Plan Less, Trust More
The art education is not a gnostic acquisition. It is obvious, dealing with basic human interaction and happiness. Teaching requires faith, together with an open heart, a good will, a love of subject, and facility in conversation. Teachers should appeal to their students’ senses, and then let their senses have their way. They should challenge them to approach the material as people, not as programs following a closed system. They should remind them not to worry about arriving at a definite conclusion. They should invite students to enjoy the material with them, talking about what they think, like, and do not like. And they should never hesitate to cultivate intellectual darkness, otherwise known as wonder. They should allow subjects to mingle, using blackboards instead of screens. Above all, their plan should be to have no plan—only trust. Only faith can bring about the culmination of education: the perfection of each person at the hands of another person.

Schools will not be restored until teachers first learn that what they should teach is primarily themselves—they should teach their own personal observations, thoughts, and queries in the context of a particular subject they are passionate about. Teachers can only give what they possess, and no power-point presentation can come close to the power of a person willing to share his loves and his life.
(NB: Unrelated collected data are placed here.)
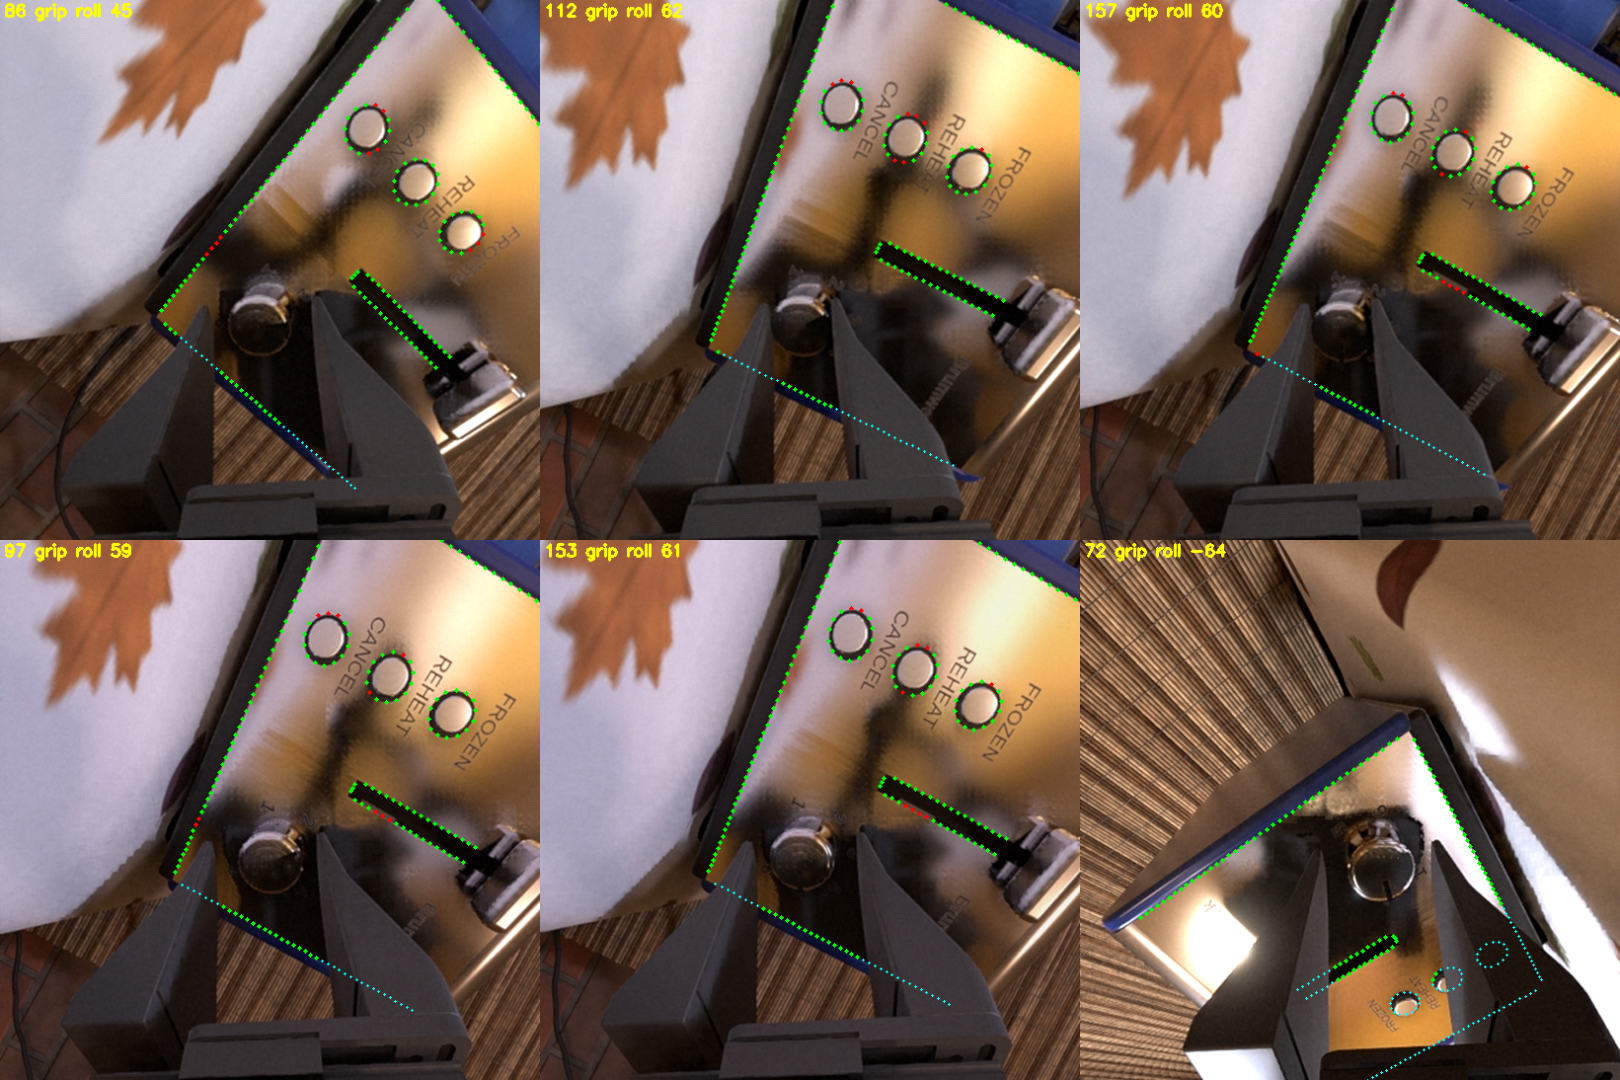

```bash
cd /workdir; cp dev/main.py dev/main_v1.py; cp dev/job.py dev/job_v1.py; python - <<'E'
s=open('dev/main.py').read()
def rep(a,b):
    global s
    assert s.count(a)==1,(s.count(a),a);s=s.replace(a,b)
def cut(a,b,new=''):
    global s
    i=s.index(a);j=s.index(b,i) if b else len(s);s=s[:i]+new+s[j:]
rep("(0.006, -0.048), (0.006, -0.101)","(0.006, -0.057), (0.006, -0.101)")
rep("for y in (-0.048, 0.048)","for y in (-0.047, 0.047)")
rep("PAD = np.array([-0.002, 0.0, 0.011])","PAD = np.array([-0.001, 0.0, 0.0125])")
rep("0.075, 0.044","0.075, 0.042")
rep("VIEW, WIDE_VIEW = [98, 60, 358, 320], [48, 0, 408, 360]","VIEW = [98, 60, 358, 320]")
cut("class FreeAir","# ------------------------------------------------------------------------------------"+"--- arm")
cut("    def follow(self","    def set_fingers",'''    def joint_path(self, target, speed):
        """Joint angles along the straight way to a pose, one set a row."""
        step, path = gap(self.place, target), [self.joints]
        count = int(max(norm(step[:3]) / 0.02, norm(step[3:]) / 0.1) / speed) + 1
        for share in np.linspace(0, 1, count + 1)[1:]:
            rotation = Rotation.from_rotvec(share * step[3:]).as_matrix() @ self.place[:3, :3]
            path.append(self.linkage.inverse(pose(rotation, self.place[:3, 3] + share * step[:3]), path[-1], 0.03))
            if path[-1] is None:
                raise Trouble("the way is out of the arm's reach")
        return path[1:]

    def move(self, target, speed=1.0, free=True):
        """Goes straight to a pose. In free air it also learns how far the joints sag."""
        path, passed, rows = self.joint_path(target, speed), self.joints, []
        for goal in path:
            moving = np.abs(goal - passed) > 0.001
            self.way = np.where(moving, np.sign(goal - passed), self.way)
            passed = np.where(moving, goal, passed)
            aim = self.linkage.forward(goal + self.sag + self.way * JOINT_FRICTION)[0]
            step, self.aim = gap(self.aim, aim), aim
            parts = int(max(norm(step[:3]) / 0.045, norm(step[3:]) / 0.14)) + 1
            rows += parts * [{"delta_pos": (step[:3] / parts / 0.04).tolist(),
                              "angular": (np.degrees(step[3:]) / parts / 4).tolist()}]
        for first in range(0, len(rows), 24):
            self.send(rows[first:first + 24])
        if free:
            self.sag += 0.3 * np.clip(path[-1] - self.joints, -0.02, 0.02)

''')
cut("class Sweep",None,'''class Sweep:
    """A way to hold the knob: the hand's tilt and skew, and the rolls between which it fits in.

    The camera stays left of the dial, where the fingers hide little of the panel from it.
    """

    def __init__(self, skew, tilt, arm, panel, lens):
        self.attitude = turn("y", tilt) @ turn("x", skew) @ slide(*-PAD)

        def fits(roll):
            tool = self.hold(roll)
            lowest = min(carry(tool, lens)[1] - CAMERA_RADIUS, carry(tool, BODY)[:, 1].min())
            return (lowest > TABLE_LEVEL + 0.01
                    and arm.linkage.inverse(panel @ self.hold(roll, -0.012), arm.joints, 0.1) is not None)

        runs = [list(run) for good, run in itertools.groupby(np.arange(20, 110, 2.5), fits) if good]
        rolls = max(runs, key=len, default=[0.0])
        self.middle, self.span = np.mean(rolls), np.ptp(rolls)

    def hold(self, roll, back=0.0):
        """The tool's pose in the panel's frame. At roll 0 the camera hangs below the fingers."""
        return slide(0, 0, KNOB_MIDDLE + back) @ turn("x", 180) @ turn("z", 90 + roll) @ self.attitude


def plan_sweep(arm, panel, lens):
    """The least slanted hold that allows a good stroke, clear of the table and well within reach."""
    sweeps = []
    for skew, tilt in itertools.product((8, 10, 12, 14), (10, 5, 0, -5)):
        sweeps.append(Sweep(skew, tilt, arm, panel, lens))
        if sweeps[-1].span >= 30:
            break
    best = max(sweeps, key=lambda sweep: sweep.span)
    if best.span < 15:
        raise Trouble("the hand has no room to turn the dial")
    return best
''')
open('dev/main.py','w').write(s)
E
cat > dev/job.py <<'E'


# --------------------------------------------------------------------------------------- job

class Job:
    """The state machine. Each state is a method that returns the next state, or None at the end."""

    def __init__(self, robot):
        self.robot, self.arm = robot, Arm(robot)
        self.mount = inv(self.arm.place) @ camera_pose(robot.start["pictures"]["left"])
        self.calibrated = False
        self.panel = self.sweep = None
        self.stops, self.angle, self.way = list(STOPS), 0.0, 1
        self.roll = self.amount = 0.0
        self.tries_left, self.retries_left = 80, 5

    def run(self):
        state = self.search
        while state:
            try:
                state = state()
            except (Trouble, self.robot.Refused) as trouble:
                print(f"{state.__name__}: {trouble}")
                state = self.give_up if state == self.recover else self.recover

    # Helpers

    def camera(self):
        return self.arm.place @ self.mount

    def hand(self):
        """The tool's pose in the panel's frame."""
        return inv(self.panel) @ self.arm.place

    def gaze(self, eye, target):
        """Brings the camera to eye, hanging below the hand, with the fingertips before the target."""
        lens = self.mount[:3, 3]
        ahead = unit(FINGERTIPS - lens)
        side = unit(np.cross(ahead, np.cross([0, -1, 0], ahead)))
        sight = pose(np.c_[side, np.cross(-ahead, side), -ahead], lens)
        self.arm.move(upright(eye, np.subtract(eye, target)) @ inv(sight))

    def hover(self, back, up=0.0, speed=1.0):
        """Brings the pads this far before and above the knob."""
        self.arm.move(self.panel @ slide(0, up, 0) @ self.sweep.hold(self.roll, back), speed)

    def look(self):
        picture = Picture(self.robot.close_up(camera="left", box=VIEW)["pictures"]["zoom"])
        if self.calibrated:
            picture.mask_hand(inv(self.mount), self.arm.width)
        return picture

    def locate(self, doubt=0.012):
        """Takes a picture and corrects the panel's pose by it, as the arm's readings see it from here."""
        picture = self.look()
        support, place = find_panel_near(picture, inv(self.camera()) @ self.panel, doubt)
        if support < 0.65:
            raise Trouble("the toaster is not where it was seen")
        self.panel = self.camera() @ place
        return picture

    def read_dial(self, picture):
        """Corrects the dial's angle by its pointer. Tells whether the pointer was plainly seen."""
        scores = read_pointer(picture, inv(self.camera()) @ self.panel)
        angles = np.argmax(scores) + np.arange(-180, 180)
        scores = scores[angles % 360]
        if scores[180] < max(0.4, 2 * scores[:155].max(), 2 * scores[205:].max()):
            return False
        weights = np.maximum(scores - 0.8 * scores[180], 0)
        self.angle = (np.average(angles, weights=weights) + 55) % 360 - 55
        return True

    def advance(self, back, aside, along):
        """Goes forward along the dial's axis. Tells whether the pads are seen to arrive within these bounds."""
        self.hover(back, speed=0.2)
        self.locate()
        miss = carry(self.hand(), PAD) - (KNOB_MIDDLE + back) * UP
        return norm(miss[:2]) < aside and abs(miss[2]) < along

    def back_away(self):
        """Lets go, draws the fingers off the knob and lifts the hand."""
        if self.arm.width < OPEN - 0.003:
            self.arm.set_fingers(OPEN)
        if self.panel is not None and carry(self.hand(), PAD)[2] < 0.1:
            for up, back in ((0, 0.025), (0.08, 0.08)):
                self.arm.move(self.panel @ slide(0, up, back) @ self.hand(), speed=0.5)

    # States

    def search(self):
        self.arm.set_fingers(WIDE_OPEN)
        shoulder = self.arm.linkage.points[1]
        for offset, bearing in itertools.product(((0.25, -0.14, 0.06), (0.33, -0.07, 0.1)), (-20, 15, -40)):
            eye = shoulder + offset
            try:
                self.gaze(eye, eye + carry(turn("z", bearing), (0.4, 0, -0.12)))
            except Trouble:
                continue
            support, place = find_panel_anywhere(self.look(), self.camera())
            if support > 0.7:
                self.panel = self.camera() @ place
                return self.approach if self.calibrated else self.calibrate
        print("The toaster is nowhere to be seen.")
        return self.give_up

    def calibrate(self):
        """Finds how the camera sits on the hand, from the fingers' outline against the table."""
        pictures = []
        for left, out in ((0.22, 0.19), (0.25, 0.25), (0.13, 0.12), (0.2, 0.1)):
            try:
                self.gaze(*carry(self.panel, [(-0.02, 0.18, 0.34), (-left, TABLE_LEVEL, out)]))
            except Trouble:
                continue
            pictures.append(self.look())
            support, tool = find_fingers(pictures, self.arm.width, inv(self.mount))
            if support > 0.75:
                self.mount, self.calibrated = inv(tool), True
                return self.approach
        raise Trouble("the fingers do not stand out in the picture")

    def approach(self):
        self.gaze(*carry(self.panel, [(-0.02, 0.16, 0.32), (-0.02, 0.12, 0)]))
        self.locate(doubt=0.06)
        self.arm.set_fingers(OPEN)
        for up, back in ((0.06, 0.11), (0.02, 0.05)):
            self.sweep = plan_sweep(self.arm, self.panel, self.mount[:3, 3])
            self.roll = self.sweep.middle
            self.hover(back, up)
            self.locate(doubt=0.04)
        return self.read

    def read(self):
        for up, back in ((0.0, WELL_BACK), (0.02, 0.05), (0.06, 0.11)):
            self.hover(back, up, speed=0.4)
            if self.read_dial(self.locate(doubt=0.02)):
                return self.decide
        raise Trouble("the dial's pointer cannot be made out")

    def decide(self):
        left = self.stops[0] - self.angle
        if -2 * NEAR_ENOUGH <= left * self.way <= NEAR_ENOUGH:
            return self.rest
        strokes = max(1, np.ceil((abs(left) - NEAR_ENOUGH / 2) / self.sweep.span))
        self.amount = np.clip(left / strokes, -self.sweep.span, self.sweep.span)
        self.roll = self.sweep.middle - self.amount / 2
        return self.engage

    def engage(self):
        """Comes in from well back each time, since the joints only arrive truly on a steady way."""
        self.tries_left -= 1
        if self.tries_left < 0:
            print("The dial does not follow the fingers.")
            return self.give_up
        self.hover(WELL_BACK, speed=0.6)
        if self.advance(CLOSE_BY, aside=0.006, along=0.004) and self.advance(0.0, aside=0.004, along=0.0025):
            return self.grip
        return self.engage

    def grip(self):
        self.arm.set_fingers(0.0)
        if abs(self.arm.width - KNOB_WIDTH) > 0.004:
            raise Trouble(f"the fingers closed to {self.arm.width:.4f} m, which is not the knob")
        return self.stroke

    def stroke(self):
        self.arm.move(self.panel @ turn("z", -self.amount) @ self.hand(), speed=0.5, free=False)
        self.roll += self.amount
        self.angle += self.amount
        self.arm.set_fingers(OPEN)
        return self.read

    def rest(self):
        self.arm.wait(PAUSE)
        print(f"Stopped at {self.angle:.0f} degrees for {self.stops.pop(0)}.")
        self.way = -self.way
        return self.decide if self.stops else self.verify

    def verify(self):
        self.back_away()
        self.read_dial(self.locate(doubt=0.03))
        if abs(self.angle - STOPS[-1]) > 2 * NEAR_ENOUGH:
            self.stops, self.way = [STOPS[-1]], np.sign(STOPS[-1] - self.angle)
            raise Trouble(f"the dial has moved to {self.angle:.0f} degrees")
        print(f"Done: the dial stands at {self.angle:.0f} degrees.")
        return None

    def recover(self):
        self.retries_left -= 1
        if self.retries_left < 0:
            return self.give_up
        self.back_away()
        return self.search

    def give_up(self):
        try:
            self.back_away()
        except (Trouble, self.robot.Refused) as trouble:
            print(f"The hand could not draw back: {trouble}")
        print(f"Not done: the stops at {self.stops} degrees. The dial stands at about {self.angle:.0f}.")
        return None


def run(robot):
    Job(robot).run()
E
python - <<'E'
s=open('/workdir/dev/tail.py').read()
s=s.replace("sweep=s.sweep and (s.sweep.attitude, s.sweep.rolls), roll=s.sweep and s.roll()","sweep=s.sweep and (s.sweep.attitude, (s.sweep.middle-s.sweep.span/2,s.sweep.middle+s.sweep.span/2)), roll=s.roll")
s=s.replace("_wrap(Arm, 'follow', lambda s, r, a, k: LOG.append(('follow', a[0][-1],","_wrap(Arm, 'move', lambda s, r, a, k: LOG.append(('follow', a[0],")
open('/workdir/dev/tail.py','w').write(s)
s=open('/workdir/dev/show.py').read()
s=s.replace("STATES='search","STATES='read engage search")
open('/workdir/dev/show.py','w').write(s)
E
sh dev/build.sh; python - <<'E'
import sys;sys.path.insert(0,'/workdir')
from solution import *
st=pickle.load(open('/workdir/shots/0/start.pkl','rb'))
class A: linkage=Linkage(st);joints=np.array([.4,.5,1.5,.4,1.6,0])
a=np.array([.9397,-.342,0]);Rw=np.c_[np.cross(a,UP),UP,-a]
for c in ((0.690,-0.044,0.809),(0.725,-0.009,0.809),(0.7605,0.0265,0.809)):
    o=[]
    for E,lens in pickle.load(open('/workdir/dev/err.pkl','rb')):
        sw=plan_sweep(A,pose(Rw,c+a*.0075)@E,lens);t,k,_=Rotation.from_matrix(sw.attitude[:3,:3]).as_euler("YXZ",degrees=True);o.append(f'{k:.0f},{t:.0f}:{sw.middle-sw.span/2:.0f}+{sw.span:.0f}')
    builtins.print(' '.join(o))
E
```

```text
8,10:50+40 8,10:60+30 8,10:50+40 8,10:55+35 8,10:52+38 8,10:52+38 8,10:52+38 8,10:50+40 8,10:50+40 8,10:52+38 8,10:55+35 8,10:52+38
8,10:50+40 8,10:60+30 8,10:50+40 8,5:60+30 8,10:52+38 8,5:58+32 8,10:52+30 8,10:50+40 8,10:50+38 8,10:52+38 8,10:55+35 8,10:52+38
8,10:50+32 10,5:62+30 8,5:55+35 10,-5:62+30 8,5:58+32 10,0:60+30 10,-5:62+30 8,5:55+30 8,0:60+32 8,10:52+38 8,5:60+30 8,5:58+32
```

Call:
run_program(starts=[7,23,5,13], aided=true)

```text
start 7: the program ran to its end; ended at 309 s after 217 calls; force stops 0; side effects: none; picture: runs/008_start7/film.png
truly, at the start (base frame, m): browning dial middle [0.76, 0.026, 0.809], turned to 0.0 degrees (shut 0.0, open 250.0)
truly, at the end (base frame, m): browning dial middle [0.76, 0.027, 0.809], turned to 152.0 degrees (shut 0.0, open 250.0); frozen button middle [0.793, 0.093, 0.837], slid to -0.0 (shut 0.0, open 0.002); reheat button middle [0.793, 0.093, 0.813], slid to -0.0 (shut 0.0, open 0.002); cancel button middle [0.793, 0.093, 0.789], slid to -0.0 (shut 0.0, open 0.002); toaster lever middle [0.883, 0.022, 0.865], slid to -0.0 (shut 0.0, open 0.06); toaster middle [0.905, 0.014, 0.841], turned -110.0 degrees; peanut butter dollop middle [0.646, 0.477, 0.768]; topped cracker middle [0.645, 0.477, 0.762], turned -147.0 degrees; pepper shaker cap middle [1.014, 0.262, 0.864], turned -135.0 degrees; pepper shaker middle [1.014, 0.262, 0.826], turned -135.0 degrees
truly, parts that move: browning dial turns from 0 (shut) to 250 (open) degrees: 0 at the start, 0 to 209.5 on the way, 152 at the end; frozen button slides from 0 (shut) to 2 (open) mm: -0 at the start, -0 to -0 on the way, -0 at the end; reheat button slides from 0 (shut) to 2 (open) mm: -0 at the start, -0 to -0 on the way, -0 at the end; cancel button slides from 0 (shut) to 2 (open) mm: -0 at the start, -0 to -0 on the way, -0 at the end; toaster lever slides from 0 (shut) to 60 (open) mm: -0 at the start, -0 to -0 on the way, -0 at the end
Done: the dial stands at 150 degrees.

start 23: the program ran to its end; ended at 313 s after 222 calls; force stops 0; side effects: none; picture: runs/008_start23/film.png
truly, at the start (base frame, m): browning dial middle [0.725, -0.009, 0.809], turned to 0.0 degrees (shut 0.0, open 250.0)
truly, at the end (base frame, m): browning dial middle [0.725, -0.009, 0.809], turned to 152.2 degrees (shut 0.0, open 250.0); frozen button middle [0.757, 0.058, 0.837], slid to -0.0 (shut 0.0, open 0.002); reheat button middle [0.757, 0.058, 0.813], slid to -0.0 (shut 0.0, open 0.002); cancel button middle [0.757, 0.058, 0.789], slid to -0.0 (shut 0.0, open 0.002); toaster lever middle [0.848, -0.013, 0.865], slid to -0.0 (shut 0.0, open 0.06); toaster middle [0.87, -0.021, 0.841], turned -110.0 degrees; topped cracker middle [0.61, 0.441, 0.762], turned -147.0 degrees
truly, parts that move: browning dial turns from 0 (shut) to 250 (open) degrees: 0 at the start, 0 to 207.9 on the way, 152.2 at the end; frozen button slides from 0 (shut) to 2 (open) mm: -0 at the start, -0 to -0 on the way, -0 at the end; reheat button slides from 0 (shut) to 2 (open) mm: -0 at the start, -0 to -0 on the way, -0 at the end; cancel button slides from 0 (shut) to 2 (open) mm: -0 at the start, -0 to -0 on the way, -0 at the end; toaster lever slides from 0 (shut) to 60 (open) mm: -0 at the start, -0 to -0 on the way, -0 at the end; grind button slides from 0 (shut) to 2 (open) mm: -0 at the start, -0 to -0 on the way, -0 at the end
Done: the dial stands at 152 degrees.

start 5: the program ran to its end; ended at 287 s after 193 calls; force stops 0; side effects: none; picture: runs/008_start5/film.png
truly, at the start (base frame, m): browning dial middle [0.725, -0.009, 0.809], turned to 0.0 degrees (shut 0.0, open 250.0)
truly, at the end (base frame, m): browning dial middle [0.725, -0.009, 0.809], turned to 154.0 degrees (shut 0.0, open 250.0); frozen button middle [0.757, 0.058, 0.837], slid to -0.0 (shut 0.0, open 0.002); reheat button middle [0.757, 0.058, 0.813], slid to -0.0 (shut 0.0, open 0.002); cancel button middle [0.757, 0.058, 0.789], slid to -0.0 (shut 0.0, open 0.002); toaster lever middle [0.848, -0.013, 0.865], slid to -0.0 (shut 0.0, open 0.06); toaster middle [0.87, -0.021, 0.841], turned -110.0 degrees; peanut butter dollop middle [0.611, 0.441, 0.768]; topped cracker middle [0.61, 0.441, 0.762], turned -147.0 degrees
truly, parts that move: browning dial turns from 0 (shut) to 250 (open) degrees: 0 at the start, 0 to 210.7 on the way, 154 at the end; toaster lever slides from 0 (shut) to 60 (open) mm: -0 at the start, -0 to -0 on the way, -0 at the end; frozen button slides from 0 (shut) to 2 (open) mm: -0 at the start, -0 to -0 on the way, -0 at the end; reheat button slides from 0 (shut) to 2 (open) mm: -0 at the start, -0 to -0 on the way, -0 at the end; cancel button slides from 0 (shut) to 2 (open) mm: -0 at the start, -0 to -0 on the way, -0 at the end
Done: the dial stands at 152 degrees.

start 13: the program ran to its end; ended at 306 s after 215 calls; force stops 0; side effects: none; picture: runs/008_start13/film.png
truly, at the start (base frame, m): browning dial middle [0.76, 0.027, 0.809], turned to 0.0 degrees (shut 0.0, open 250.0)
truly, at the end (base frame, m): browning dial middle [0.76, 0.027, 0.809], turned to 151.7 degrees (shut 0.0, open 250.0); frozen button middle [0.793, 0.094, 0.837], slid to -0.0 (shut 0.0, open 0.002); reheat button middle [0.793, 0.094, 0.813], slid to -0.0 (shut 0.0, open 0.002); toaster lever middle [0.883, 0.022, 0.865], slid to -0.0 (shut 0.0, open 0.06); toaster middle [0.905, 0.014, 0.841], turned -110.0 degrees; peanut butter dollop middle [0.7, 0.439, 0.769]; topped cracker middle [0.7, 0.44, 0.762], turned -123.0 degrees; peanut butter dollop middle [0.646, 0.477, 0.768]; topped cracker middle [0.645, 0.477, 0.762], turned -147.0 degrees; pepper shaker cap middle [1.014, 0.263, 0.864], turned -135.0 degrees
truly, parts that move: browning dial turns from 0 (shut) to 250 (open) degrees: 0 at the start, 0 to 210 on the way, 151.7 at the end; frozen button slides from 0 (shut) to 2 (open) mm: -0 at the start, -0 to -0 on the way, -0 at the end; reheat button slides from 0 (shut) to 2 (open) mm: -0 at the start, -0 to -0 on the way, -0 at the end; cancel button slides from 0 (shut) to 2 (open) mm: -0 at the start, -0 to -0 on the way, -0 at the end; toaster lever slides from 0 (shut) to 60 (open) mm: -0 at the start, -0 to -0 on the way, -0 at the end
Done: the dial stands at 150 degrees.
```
The term for enjoyment in Latin is fruor, which provides the root for fruition, or fruitfulness: a kind of perfection. Today, enjoyment in education is replaced by career-mentality, where measurable practices and processes are preferred to ends for their own sake. Perfection is what teachers should strive to enjoy with their students, and approaching the subject honestly and earnestly is the only way to do this. No guide should (or could, for that matter) tell anyone how to feel or think when beholding a thing of beauty. Perfection is to be enjoyed, to be received as it is. The art of education involves pointing out the mystery of perfection in things, identifying them as such, and enjoying them with students. Only with such artists, such teachers, will students go back to schooling when they go back to school, and advance towards perfection through the art of education.

Editor’s note: The image above titled “A Reading from Homer” was painted by Sir Lawrence Alma-Tadema in 1885.